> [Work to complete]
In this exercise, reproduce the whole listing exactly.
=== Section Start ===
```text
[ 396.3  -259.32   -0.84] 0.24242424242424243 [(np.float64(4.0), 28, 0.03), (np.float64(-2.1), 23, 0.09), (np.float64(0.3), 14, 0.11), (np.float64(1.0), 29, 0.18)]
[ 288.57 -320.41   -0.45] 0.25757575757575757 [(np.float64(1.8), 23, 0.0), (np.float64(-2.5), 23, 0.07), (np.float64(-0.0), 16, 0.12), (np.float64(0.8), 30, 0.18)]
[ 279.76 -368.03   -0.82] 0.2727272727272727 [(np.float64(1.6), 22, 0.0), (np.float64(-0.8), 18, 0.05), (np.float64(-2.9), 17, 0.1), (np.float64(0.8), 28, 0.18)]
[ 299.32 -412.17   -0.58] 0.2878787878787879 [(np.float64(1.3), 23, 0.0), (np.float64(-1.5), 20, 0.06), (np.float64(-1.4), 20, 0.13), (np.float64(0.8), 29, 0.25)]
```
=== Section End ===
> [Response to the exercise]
```text
[ 396.3  -259.32   -0.84] 0.24242424242424243 [(np.float64(4.0), 28, 0.03), (np.float64(-2.1), 23, 0.09), (np.float64(0.3), 14, 0.11), (np.float64(1.0), 29, 0.18)]
[ 288.57 -320.41   -0.45] 0.25757575757575757 [(np.float64(1.8), 23, 0.0), (np.float64(-2.5), 23, 0.07), (np.float64(-0.0), 16, 0.12), (np.float64(0.8), 30, 0.18)]
[ 279.76 -368.03   -0.82] 0.2727272727272727 [(np.float64(1.6), 22, 0.0), (np.float64(-0.8), 18, 0.05), (np.float64(-2.9), 17, 0.1), (np.float64(0.8), 28, 0.18)]
[ 299.32 -412.17   -0.58] 0.2878787878787879 [(np.float64(1.3), 23, 0.0), (np.float64(-1.5), 20, 0.06), (np.float64(-1.4), 20, 0.13), (np.float64(0.8), 29, 0.25)]
```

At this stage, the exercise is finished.